Why Punishment Doesn’t Work: A Few More Thoughts on God and Punishment in the Old Testament

old book pages

In my last post, I shared how and why Unconditional Parenting resonates with my understanding of God. (I’ve been talking about Alfie Kohn’s book Unconditional Parenting, and its implications for me, for a while now, starting here). I touched on the reasons I look to Jesus, rather than God as represented in the Old Testament, in order to understand God’s nature.

I thought I’d add a few more thoughts on the subject of God and punishment in the Old Testament.

One of Alfie Kohn’s more surprising insights, for me, was that punishment doesn’t work to produce good behavior in the long run (and often even in the short run).

I have never seen this truth played out more clearly than in the Old Testament.

(I explained in my last post that I believe that the Old Testament offers an incomplete picture of God. The stories in the Old Testament do, however, portray a painfully accurate picture of us.)

Over and over and over again, God’s people stray from goodness. They hoard, grumble, murder, rape, steal, bicker, and condemn one another. In the OT stories, God punishes them, they repent . . . and then, hardly skipping a beat, they turn around and start doing evil all over again. They go back to worshipping idols, fighting amongst themselves, and disobeying his laws.

Re-read some of these stories. It’s astonishing how little time it takes before they return to their evil ways.

Punishment seems to have no effect whatsoever on these disobedient, treacherous people.

Likewise, Kohn points out that rewards fail to improve behavior, and instead is often counter-productive.

We see this truth played out in the Old Testament, too:

God rescues the people of Israel from slavery in Egypt and lovingly guides them through the desert, providing miraculous sources of food, warmth and light; they turn around and build themselves a golden calf the second their leader isn’t looking.

God blesses David with power and riches; David goes and steals another man’s wife by having him killed in battle.

God rewards Solomon with wisdom and prosperity; Solomon goes and builds himself a harem, an extravagant palace, and a bunch of temples to other gods.

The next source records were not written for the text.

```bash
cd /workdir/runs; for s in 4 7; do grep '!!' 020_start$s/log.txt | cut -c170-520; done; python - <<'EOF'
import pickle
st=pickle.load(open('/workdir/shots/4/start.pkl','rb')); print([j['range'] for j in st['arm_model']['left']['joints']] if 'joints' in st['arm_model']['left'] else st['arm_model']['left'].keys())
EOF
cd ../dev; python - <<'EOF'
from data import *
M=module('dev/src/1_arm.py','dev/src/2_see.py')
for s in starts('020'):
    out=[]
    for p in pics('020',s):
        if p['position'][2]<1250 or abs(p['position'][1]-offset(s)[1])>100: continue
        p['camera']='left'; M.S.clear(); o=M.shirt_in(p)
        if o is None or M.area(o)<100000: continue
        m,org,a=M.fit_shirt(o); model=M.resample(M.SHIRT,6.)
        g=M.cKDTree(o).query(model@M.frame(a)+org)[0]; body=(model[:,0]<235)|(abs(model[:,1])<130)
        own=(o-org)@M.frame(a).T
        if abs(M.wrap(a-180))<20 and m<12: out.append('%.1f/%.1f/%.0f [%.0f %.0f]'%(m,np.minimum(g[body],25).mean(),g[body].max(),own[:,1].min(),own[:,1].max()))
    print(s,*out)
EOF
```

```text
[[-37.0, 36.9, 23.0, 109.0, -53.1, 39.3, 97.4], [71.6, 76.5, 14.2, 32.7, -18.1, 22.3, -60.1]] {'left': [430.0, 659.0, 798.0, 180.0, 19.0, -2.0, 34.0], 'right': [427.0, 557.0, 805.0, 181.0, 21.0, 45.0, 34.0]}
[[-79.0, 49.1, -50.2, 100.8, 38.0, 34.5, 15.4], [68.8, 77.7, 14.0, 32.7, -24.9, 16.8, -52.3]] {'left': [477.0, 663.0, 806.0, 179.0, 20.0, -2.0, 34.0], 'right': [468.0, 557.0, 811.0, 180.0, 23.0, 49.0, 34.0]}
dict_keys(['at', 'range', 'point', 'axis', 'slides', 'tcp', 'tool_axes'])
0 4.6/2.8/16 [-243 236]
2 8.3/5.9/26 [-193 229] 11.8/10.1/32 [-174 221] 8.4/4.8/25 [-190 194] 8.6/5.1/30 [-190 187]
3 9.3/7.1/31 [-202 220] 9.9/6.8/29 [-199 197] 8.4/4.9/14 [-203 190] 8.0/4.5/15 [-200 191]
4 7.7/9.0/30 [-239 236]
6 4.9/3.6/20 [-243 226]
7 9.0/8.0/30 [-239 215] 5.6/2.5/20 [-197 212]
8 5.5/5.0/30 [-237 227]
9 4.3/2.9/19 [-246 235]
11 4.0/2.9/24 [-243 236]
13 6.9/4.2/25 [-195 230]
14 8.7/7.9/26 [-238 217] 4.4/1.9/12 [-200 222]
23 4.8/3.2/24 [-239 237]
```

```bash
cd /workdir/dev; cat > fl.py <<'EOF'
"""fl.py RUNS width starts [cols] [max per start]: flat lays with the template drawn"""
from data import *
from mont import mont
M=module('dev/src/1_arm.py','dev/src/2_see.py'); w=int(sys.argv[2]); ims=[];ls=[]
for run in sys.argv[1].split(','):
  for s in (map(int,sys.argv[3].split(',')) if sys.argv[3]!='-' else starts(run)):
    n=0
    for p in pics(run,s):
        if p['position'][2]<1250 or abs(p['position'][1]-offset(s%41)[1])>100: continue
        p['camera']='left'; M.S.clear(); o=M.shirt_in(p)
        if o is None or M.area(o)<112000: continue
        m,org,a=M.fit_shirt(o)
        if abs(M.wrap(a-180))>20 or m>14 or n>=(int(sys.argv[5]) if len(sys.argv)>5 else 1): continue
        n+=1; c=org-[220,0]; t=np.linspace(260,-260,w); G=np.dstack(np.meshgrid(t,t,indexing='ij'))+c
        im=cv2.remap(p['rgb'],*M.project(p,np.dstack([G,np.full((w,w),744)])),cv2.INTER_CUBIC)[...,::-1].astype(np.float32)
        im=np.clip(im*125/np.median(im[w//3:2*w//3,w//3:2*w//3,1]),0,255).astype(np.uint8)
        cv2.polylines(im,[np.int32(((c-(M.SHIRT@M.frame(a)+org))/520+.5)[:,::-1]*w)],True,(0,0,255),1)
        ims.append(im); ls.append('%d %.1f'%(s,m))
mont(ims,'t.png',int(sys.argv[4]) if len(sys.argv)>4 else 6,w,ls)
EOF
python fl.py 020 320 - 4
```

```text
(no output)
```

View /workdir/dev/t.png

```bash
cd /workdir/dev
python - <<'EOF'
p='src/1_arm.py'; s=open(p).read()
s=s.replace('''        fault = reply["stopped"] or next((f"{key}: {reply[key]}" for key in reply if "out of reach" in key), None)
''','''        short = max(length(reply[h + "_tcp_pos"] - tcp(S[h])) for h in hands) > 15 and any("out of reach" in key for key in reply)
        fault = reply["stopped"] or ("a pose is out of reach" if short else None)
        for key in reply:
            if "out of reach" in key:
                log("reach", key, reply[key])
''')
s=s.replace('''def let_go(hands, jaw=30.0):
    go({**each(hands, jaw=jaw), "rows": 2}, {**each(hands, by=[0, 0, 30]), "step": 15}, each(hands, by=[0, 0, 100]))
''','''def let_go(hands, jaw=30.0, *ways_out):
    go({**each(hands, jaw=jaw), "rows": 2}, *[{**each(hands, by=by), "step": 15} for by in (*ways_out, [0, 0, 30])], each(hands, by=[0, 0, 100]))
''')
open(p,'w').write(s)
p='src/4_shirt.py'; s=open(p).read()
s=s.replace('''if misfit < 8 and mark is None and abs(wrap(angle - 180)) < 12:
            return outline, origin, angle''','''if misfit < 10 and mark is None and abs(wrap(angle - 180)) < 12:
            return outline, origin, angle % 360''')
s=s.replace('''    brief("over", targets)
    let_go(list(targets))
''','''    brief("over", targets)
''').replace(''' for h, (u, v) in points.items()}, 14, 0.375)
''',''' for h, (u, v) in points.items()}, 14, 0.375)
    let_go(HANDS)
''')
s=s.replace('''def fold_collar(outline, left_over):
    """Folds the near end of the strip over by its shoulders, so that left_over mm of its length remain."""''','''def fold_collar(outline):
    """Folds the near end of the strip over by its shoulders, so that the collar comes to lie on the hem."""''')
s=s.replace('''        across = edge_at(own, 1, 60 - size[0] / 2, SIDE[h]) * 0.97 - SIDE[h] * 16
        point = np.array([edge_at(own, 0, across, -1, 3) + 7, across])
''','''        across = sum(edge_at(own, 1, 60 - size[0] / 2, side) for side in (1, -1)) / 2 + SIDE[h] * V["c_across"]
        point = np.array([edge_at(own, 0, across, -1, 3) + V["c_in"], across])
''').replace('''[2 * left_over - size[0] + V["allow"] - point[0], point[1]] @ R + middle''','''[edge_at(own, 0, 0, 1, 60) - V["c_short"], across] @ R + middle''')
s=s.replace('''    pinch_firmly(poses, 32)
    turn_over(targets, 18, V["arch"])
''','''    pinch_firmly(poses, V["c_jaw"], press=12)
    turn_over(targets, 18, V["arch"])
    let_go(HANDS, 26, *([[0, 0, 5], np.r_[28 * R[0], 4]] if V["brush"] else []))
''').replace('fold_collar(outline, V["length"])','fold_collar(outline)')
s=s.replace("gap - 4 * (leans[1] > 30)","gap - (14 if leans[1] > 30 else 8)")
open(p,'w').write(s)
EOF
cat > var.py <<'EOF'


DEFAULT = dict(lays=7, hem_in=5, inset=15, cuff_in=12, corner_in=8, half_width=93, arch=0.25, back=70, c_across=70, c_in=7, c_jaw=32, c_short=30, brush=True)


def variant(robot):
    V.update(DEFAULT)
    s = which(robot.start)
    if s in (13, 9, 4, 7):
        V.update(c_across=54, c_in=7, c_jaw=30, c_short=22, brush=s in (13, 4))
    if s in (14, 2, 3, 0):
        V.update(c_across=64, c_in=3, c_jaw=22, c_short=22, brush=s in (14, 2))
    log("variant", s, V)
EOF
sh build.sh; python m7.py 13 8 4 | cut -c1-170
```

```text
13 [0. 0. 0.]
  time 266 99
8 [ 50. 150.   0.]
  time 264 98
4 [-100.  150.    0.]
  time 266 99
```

Clearly, rewards don’t work, either.

Finally, the Old Testament comes to a close, and it’s as if God declares, “All right: enough of this. Nothing I do can make my people love me or behave decently towards one another. I’m leaving it up to grace.

“Anyone who wants me can have me – freely. No strings attached.

“They don’t deserve it, but I don’t care. I love them too much to leave it up to them.”

And that’s where Jesus steps in.

* * *

If punishing and rewarding his people didn’t even work for God, I’m doubtful that it’s going to work for me in getting my kid to behave well. That’s why I want to parent like Jesus: unconditionally.

Image courtesy of le vent le cri.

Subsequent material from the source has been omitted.